O último cartaz (nº 7) tem uma lógica implacável: "Apresenta-te à tropa, levanta os braços"... Mostra dois "homens do mato", de braços levantados, segurando a sua espingarda semi-automática (Simonov ?) por cima da cabeça...
2. Veja-se o que diz o Centro de Documentação 25 de Abril sobre a propaganda, usada durante a guerra colonial, por um lado e outro:
"A acção psicológica destina-se a influenciar as atitudes e o comportamento dos indivíduos. Na guerra subversiva é utilizada para obter o apoio da população, desmoralizar e captar o inimigo e fortalecer o moral das próprias forças, assumindo três aspectos diferentes, embora intimamente relacionados: acção psicológica, acção social, acção de presença.

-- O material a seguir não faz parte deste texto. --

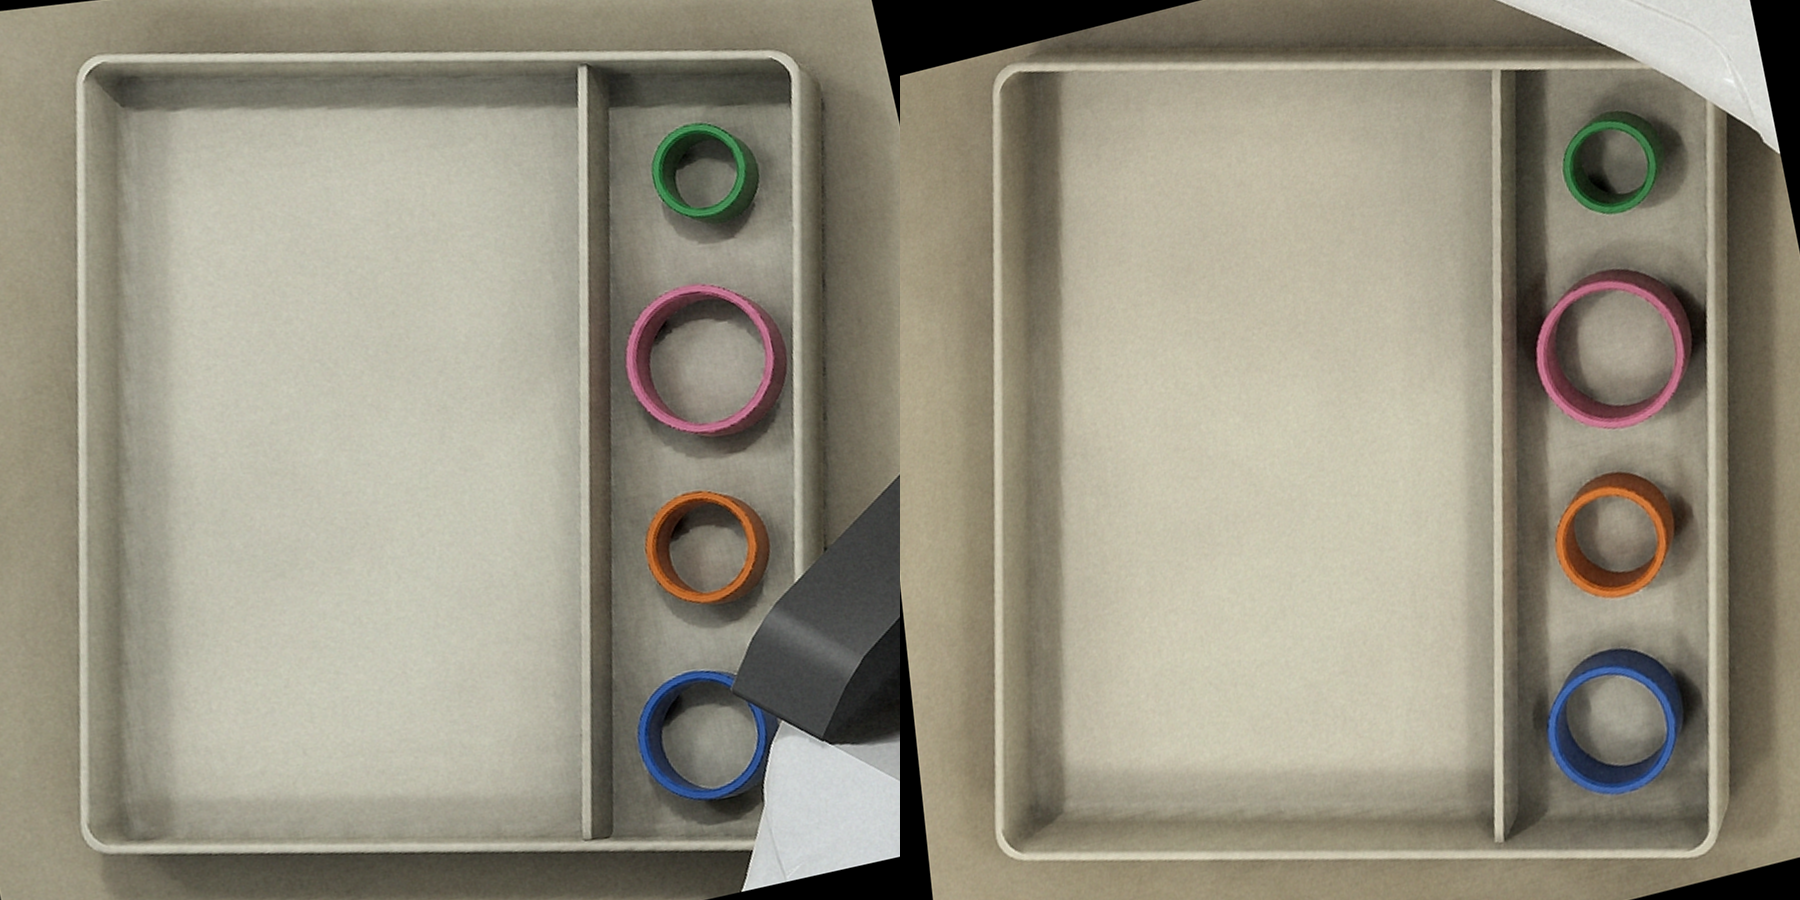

"Quer as forças portuguesas, quer os movimentos de libertação, usaram intensamente a acção psicológica como arma, integrando-a na panóplia de meios disponíveis para a conquista dos seus objectivos, dentro da ideia que as palavras são os canhões do séc. XX e que, como se ensinava aos futuros chefes da guerrilha na escola de estado-maior da China, na guerra revolucionária deve atacar-se com 70 por cento de propaganda e 30 por cento de esforço militar.
"A acção psicológica exercida sobre a população, o inimigo e as próprias forças foi conduzida através da propaganda, da contrapropaganda e da informação, de acordo com as finalidades de cada uma destas áreas: a primeira, pretendendo impor à opinião pública certas ideias e doutrinas; a segunda, tendo como finalidade neutralizar a propaganda adversa; por último, a informação, fornecendo bases para alicerçar opiniões. Mas, para serem eficazes, os meios de condicionamento psicológico necessitam de encontrar ambiente favorável.
"Quanto às populações, procurou-se criar esse ambiente propício com a acção social, que visava a elevação do seu nível de vida, para as cativar, conquistando-lhes os corações e originando condições mais receptivas à acção psicológica. Esta acção foi desenvolvida sob a forma de assistência sanitária, religiosa, educativa e económica.
"Relativamente ao adversário, a acção psicológica das forças portuguesas era isolar os guerrilheiros das populações, desmoralizá-los e conduzi-los ao descrédito quer na acção, quer na dos seus chefes. Para o efeito utilizaram-se panfletos e cartazes lançados de aviões ou colocados nos trilhos de acesso e nas povoações, emissões de rádio, propaganda sonora directamente a partir de meios aéreos, apelando à sua rendição e entrega às forças militares ou administrativas, garantindo-lhes e explicando-lhes que a participação na guerrilha constituía um logro".
Nota de correcção:
Posteriormente à inserção deste post, recebi em 26 de Junho de 2005 a seguinte mensagem do Marques Lopes: "Peço-te que faças uma correcção a propósito dos cartazes que enviei. Quem tinha esses cartazes em seu poder era o meu amigo alferes Reis, da CART1690, que mos cedeu. Embora eu os conhecesse, como disse, quer em Geba quer em Barro, não tinha nenhum destes em meu poder. Tenho outro, não igual, mas ando ainda à procura dele... deve estar no meio de outros papéis. Quando o encontrar enviá-lo-ei".
Aqui fica a correcção: o seu a seu dono. A autoria das imagens é do Marques Lopes, já que foi ele quem teve o trabalho de as digitalizar e enviar para a nossa tertúlia.